Ann. Geophys., 21, 583–596, 2003
© Author(s) 2003. This work is distributed under
the Creative Commons Attribution 3.0 License.

  28 Feb 2003

28 Feb 2003

Geomagnetic storm effects at F1-layer heights from incoherent scatter observations

A. V. Mikhailov1 and K. Schlegel2 A. V. Mikhailov and K. Schlegel
  • 1Institute of Terrestrial Magnetism, Ionosphere and Radio Wave Propagation, Troitsk, Moscow Region 142190, Russia
  • 2Max-Planck-Institute für Aeronomie, Max-Planck-Str. 2, D-37191 Katlenburg-Lindau, Germany

Abstract. Storm effects at F1-layer heights (160–200 km) were analyzed for the first time using Millstone Hill (mid-latitudes) and EISCAT (auroral zone) incoherent scatter (IS) observations. The morphological study has shown both increases (positive effect) and decreases (negative effect) in electron concentration.
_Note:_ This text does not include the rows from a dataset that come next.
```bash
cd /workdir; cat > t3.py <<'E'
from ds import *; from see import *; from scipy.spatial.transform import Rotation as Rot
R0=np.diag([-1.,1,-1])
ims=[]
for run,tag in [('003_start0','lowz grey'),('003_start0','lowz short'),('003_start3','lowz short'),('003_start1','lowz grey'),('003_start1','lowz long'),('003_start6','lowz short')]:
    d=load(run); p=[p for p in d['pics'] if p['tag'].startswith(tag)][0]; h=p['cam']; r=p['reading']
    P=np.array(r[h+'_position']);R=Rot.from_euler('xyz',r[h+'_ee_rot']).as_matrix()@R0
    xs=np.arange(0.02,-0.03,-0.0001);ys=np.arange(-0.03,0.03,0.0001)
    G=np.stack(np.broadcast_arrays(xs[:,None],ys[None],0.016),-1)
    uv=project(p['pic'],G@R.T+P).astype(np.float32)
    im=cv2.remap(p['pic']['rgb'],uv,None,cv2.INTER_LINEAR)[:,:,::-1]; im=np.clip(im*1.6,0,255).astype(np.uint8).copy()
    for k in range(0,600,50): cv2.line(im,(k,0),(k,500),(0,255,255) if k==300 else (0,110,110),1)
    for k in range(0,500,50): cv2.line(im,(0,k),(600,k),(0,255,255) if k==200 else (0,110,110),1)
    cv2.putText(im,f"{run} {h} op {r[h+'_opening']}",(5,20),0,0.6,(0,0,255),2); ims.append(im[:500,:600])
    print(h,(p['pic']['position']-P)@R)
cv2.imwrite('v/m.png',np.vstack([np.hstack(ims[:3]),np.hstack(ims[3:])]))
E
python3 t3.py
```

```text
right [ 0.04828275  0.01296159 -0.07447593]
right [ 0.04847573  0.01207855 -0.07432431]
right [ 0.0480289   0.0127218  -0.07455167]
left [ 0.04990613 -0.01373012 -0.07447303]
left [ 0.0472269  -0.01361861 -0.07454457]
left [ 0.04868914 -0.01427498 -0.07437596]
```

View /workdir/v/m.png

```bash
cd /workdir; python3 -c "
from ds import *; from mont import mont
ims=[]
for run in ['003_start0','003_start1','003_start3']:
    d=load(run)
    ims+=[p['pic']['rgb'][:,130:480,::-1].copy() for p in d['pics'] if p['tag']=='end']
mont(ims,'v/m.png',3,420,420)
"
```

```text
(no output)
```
Negative storm effects prevail for all seasons and show a larger magnitude than positive ones, the magnitude of the effect normally increasing with height. At Millstone Hill the summer storm effects are small compared to other seasons, but they are well detectable. At EISCAT this summer decrease takes place only with respect to the autumnal period and the autumn/spring asymmetry in the storm effects is well pronounced. Direct and significant correlation exists between deviations in electron concentration at the F1-layer heights and in the F2-layer maximum. Unlike the F2-layer the F1-region demonstrates a relatively small reaction to geomagnetic disturbances despite large perturbations in thermospheric parameters. Aeronomic parameters extracted from IS observations are used to explain the revealed morphology. A competition between atomic and molecular ion contributions to Ne variations was found to be the main physical mechanism controlling the F1-layer storm effect. The revealed morphology is shown to be related with neutral composition (O, O2, N2) seasonal and storm-time variations. The present day understanding of the F1-region formation mechanisms is sufficient to explain the observed storm effects.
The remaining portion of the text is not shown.